For those hoping to make being more environmentally conscious an upcoming New Year’s resolution, this month’s On: Design introduces a few Japan initiatives that look into repurposing waste in a novel way.

New used favorites

Kenelephant — a small products company with several brands of souvenir miniatures, vinyl figures and artists’ goods — also oversees upcycling initiatives that create particularly novel goods. One interesting project, Recycle Standard, which introduces a raw scrap material online and then follows it up with the release of inventive products created from it, has laid low for a couple of years. But Newsed — a portmanteau of “new” and “used” — has become a particularly successful brand in Japan.

Featuring collaborations with designers and artists, its products have appeared in museum shops, including the National Art Center Tokyo’s SFT, and various design boutiques, while it also organizes its own popup stores in Japan.

This column has previously mentioned Kouzou Plamo, a structural model kit made from leftover architectural canvas, but there is so much more to Newsed’s oeuvre. Items range from the minimalistic — such as Hiroyuki Morita’s Tenban Trays carved out of old school desks and Akira Mabuchi’s Hundo paperweight stack of metal offcuts — to Konpeito Design’s vibrant saddle suit bicycle seat covers made from surplus wet-suit fabric, and Minna’s geometric factory leftover acrylic accessories.

A host of materials are used: leather scraps, leftover tent fabric, old tarpaulins, discarded car airbags and metal, wood, even chopstick offcuts. Sometimes, new products retain the original shapes of the scrap materials, such as Takaaki Kamei’s Tone of Life clock made of the round offcut fiberboard pieces from speakers. Other times the material takes on a new form, such as Tupera Tupera’s adorable air-bag pig and bear pouches. Most of the time, the items allude to its material origins, such as B6 Studio’s Bird Call sound toy, which is made from unwanted wooden xylophone parts from instrument workshops.

newsed.jp (Japanese and English)

Getting funny ideas

Oogiri-Insatsu (Oogiri-Print) is an unusual project, born from CMYK, a creative initiative of the All Japan Federation of Printing Industry Associations and its PR company. Whether it’s producing practical products from scrap is debatable, the humor involved is unquestionable. After all, it takes its name Oogiri from a Japanese genre of repartee comedy.

Oogiri-Insatsu looks to Twitter for inspiration and amusingly responds to tweets by making an item from scrap material, all salvaged from the printing industry.

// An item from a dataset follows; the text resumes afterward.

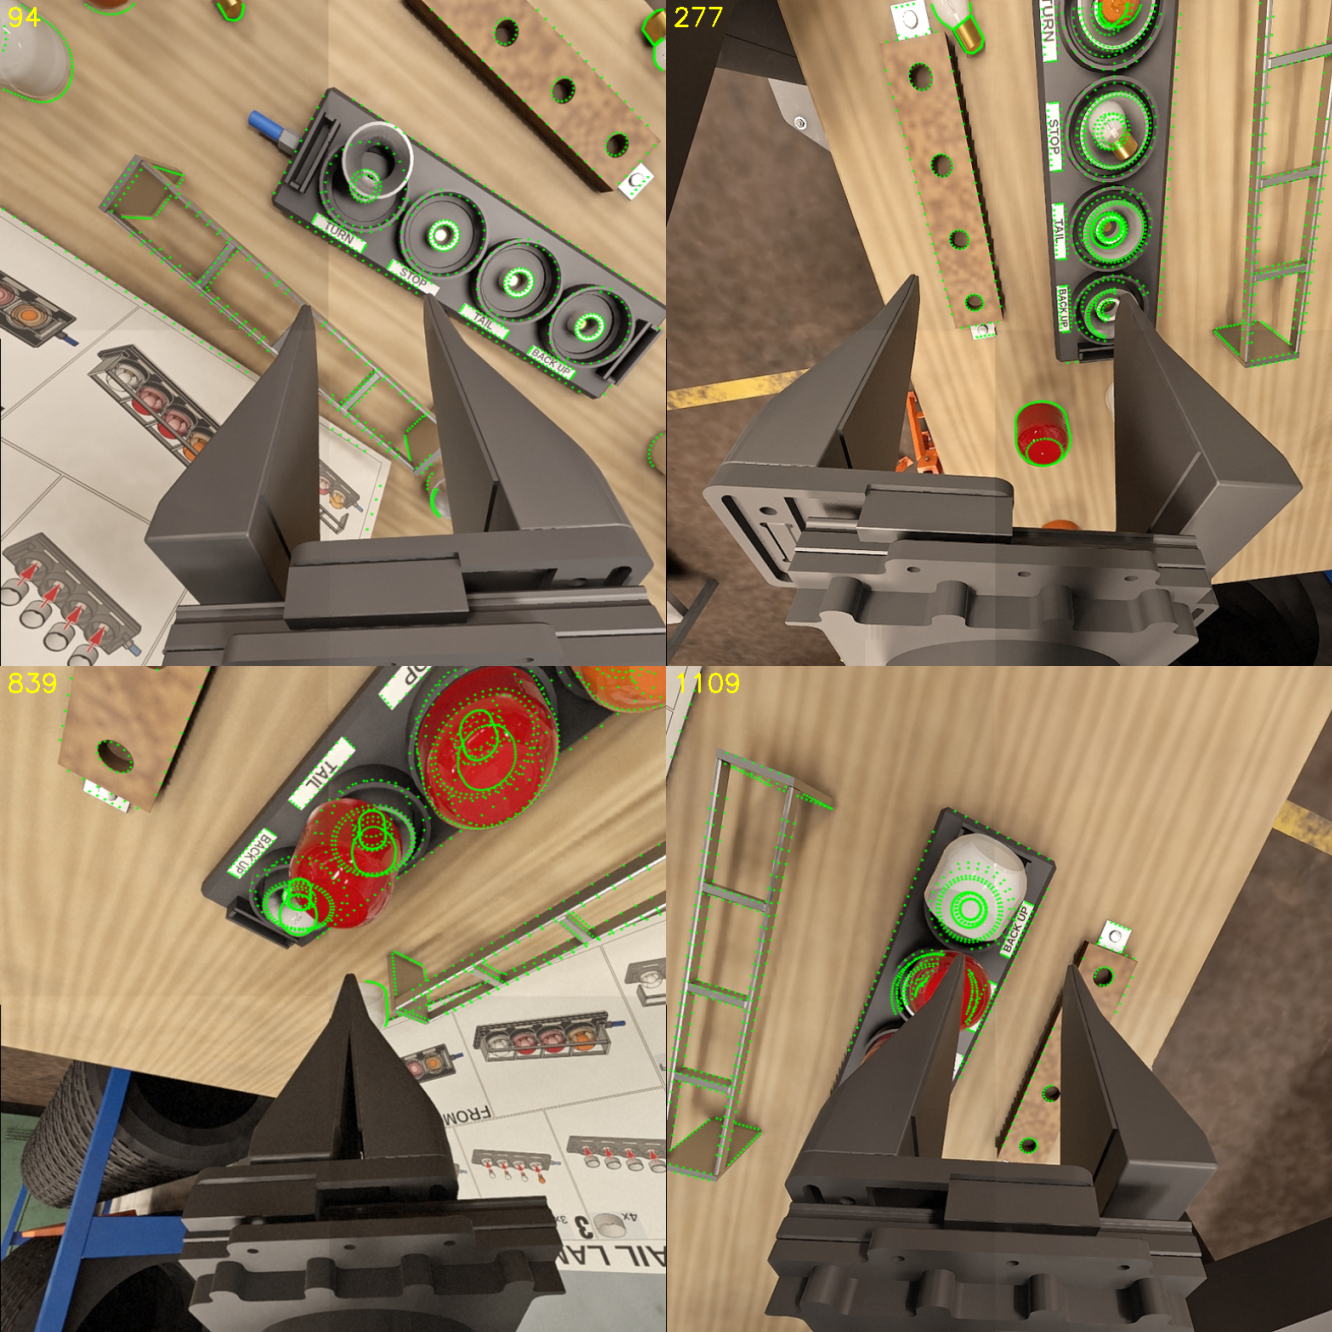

For example, its Project 1 is a bento box embedded inside what looks like a reference dictionary. Why? Because someone tweeted that they would like to eat lunch during class without being noticed. The dictionary cover is printed with “5-Han Secret Hayaben Dictionary” — a play on the words “gohan” (“rice”) and “hayaben” (early lunch). Don’t worry, a dictionary isn’t actually destroyed. Instead, the tome’s pages, which hide the bento box, are made from discarded graph paper.

Other projects include note pads made from paper napkins for cafe doodlers, and a DIY typeface “design kit” cut from an old calendar and inspired by a fan of the handmade signs often seen at JR train stations. There are currently nine items, created by four different printing companies, and all are available to purchase via contact links on the Oogiri-Insatsu website. These are strange creations, but it goes to show that recycling can fuel the imagination.

oogiri-insatsu.com (Japanese only)

Nothing to be sniffed at

Selected by the local government in 2015 as an initiative to help revitalize the 2011 tsunami-struck areas in Ishikawa Prefecture, Atte collaborated with the local forestry association to develop an aroma room spray derived from discarded wood chippings. Its newest products, Atte Chouchou shoe deodorizers, are also made from chippings, this time processed into recycled paper.

Creatively directed by Hidefumi Nomura, Atte Chouchou is a cute idea that emphasizes both the scent and antibacterial properties of Ishikawa’s Noto Hiba cypress wood. It rolls into a cone shape and is laser cut to feature a design motif in its center. Just pop it into a shoe and let its natural qualities deodorize.

There are various Ishikawa-inspired designs, each accented in gold foil, ranging from a simple flower or butterfly to iconic structures, such as Kanazawa Station’s Tsuzumimon gate and the stone lantern in Kenrokuen garden. There’s also a plain one that you can draw on or write a message in as a card or gift. All are priced at ¥880 per pair and come with a flat-packed paper stand for when not in use.

Although these are biodegradeable and are not artificially fragranced or enhanced, Atte say that they can last around six months if dried in sunlight, before they start to lose shape, making them not only environmentally friendly, but also economical.